Juliau écrite comme la Sainte-Victoire peinte

Comment commenter La face nord de Juliau, la folle entreprise d’une vie, celle de Nicolas Pesquès, qui publie ici le volume « treize à seize », soit le 9e livre sur la colline qu’il regarde et tente de décrire depuis plus de 25 ans. Concrète et abstraite, cette colline, comme la poésie de Pesquès. Comment ne pas devenir fou, en écrivant sur ce lieu depuis tant d’années ? C’est qu’il y a toujours chose autre à voir, à observer, à écrire, chose autre à partir du jaune, couleur obsédante. Entreprise durable, couleur temps, ce jaune, angoisse du sujet toujours le même mais peut-être aussi espace rassurant, sujet toujours le même. Pourtant rien de clos, Juliau est une colline ouverte, toute entière parcourue par la question du langage et de la grammaire (il ne dit pas syntaxe ou langue ou phrase, il dit grammaire, à savoir conjugaison, concordance des temps, « sujet-verbe-complément », également inscrits dans le temps de Juliau). Comment dire, peiner à dire, aimer dire, chercher, trouver, et comment se positionne le corps devant Juliau ? Si tentante « et voici la face nord qui se lève » face au piolet-stylo. Il faudrait reprendre Juliau depuis le livre premier pour voir naître, durer, avancer, reculer, recommencer la tentative.

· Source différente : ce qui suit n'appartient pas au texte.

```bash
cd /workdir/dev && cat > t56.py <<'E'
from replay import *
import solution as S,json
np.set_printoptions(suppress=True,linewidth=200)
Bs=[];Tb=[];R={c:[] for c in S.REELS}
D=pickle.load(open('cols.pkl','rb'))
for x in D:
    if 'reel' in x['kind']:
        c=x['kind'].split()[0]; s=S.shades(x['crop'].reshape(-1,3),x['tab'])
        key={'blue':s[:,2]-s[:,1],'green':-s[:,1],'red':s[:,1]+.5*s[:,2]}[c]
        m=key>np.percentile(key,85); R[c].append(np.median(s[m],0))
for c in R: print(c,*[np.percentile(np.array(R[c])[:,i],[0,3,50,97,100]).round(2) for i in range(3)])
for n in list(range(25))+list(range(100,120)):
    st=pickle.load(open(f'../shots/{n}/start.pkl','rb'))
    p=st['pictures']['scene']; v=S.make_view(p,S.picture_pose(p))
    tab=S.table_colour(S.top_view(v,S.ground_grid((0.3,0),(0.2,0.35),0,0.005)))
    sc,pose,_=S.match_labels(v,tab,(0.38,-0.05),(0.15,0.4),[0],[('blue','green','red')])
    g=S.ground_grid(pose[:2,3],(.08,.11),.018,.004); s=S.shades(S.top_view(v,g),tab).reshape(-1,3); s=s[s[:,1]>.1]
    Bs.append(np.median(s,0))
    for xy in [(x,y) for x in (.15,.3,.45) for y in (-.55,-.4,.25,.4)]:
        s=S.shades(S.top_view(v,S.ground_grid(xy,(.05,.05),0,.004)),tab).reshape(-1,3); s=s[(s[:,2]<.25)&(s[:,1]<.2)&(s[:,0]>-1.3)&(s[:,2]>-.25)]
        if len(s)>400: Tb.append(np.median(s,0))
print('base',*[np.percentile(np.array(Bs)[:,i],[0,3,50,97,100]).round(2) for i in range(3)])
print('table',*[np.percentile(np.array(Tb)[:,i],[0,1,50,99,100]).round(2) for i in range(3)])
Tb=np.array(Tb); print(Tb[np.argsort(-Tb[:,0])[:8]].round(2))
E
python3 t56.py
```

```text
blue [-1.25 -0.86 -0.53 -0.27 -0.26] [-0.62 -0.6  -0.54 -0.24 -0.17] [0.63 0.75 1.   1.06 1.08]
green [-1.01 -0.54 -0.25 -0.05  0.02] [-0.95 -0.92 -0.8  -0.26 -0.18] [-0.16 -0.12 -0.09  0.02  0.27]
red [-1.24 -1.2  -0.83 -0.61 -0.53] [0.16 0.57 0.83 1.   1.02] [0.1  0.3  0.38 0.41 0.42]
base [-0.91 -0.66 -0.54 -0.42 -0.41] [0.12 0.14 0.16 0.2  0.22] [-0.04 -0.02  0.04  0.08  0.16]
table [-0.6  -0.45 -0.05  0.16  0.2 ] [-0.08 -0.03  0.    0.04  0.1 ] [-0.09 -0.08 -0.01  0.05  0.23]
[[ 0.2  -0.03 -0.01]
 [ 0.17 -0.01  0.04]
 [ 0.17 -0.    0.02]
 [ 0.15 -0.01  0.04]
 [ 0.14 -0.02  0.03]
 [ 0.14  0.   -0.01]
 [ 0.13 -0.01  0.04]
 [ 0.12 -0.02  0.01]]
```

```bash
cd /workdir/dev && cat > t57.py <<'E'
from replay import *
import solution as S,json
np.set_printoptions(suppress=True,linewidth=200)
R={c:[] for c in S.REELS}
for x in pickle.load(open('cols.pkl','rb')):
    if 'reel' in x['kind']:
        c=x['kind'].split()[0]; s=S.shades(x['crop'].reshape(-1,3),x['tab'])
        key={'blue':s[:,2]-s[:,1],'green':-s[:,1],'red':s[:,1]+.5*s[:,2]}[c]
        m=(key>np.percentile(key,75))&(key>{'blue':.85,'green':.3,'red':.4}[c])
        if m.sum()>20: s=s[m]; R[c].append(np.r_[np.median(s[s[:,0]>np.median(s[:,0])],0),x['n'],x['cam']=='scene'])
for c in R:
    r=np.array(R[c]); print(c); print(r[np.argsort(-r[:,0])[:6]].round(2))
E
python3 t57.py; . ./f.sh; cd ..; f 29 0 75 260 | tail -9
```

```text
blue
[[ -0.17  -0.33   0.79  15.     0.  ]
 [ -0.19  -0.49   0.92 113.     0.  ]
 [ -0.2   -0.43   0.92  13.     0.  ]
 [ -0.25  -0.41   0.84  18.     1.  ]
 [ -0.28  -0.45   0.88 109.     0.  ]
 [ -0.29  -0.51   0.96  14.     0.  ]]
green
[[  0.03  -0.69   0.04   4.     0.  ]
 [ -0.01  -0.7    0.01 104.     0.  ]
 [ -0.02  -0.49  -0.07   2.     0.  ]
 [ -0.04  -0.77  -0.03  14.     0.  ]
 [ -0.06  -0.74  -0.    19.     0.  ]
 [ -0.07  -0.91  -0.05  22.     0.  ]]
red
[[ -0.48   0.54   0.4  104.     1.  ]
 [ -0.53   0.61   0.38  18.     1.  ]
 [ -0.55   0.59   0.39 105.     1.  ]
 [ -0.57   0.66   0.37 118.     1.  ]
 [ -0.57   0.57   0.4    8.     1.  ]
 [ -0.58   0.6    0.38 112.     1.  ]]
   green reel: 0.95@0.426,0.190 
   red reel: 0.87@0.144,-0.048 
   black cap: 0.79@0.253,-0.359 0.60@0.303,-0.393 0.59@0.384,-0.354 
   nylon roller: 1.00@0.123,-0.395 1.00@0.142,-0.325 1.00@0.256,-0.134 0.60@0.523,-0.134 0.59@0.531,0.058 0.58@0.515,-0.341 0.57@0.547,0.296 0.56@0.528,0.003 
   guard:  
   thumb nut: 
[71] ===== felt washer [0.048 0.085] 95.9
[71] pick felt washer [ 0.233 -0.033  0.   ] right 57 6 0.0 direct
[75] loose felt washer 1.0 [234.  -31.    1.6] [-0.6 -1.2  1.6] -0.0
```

Ce qui se dit de la colline comme ce qui se tait, ne se donne pas, c’est la matière même du travail de Pesquès, impressionnant, précis, impersonnel – ce je n’est pas un moi – et unique. Un travail construit par le regard, l’observation sans trêves de Juliau et de ses abords, l’amour de la colline (« colline, chère colline »). Une poésie en prose qui vers la fin se dénude en poèmes brefs, presque mutiques, sensibles à l’amour, au ciel, au cri des oiseaux au-dessus de Juliau.

Ainsi qu’il le dit, « non seulement ce que Cézanne a fait en peinture, mais ce qu’il a fait à la peinture ». Il faudra du temps pour lire tout Juliau depuis le début comme la Sainte-Victoire et voir ce que Pesquès a fait en « encre », mais également ce qu’il a fait à l’écriture.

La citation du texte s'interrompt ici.